While Hanks swats back AI scammers, other performers might be getting better job security. California is poised to see two new bills become law and they’ll protect living and dead celebs from being replaced by AI.
Smile, you’re on camera
AI is making it easy for authorities to see when citizens step out of line. UK police forces are rolling out AI-powered cameras to catch more UK drivers who use their phones and don’t wear seatbelts while driving.
Safer roads sound like a great idea, but privacy advocates have questions about where the slippery slope of Big Brother snooping will take society.
AI policing doesn’t have a great track record. However, facial recognition company Clearview AI insists its tech is helping the US government catch the bad guys. Clearview’s database of 30 billion images of faces has landed it in hot water though.
Dutch authorities fined it $33m for scraping images of EU citizens without their permission and they might go to extreme lengths to get them to pay.
Ka-ching!
AI agents are already performing some useful tasks, but paying for stuff still requires humans to take out their credit cards. That could be about to change. The CEO of crypto exchange platform Coinbase said his company witnessed the first AI-to-AI crypto transaction this week.

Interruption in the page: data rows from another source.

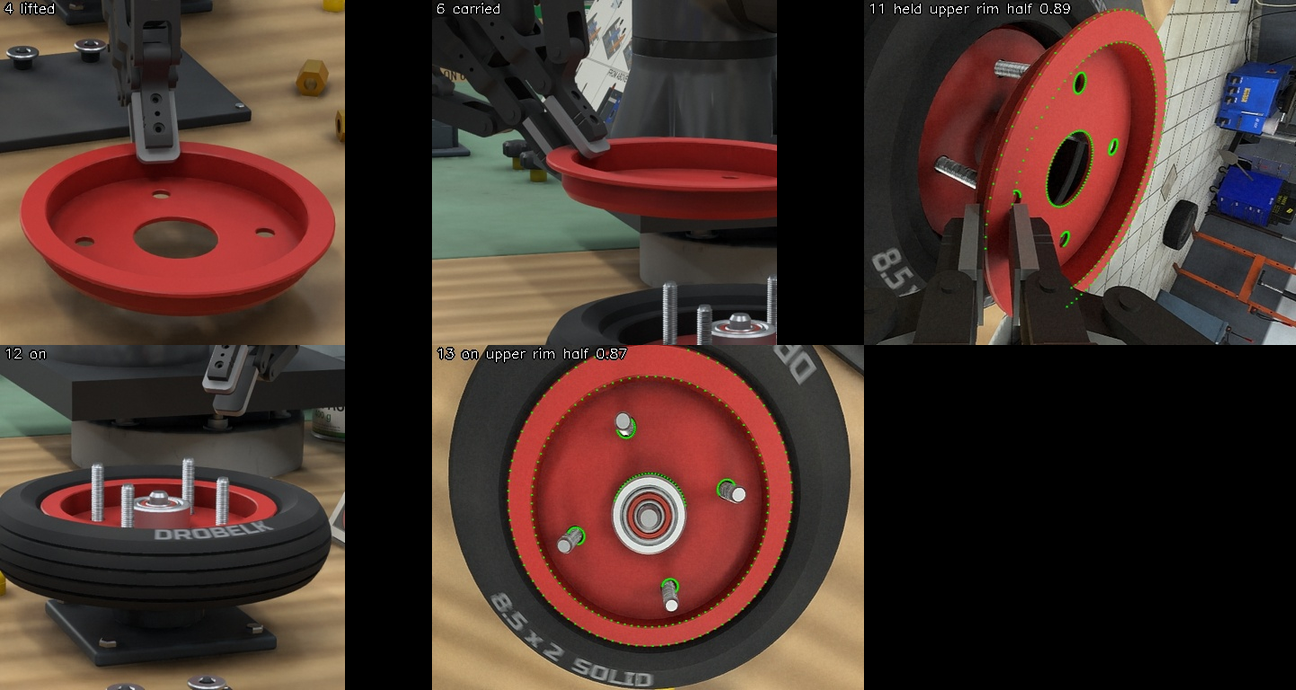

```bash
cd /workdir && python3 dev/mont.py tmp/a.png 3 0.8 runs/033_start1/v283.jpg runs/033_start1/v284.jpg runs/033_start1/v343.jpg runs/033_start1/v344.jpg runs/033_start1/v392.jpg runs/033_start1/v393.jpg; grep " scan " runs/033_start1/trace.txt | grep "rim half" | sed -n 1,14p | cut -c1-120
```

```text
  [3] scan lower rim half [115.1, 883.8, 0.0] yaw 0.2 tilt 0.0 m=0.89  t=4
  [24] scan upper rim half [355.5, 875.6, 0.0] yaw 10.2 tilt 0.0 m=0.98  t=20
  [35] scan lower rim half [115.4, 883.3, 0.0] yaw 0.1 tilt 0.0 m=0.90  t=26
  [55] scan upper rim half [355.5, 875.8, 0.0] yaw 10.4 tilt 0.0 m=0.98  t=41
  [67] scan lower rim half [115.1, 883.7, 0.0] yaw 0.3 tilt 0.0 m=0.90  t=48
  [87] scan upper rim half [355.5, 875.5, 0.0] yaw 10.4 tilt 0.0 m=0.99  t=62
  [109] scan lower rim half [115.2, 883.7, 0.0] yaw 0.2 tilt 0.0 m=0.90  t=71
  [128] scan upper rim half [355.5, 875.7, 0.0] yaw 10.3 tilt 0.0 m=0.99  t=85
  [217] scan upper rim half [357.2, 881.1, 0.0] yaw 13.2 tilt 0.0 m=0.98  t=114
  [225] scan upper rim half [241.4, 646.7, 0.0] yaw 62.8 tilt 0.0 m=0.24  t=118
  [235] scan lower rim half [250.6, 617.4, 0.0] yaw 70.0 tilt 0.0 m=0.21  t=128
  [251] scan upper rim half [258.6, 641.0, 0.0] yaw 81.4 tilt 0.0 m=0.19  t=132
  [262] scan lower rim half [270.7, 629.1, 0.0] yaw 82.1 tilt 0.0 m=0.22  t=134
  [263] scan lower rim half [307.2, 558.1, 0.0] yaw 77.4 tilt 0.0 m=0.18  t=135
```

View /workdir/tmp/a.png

Coinbase now allows users to create a crypto wallet and link it to an AI agent. Imagine an AI agent paying your bills, booking tickets, hiring a freelancer, or transacting with other AI agents to complete a task. This could be huge.
In other news…
Here are some other clickworthy AI stories we enjoyed this week:
- Anthropic launches Claude Enterprise with an expanded 500K context window and a native GitHub integration.
- This tech company stole voice artists’ voices, used AI to clone them, and then sold them.
- Venezuela’s newest news agency says AI anchors protect reporters amid government crackdown.
- Smartwatch insults Chinese as authorities struggle to tame AI.
- PLAUD’s wearable AI notetaker pin transcribes and summarizes conversations in real-time.
- New York Times writer exposes how AI models can be fooled by invisible text on websites.
- Researchers give us a preview of what an AI model with a 100M token context window can do.
- Amazon will use Anthropic’s Claude to power its upgraded Alexa assistant.
- Lumen Orbit is building data centers in space to make use of 24/7 solar energy and passive cooling.
🚀@LumenOrbit (YC S24) is building a network of megawatt-scale data centers in space, scalable to gigawatt capacity.
Congrats on the launch, @johnstonphil, @ezrafeilden, and @adioltean!https://t.co/VfVjcwJrbe pic.twitter.com/ycOvFSQP4N
— Y Combinator (@ycombinator) September 3, 2024
And that’s a wrap.
Are you done paying attention to any “news” related to OpenAI or are you repeatedly hitting refresh on ChatGPT to see if we got GPT Next? OpenAI just announced its @OpenAINewsroom X account so maybe…
What do you think about the new Californian AI laws protecting performers? Do they make sense or are they simply delaying the inevitable?
OpenAI promises may have grabbed the headlines but the real stars this week were the two AI agents trading a bit of crypto for some text. AI agents creating communities and economies of their own will change everything.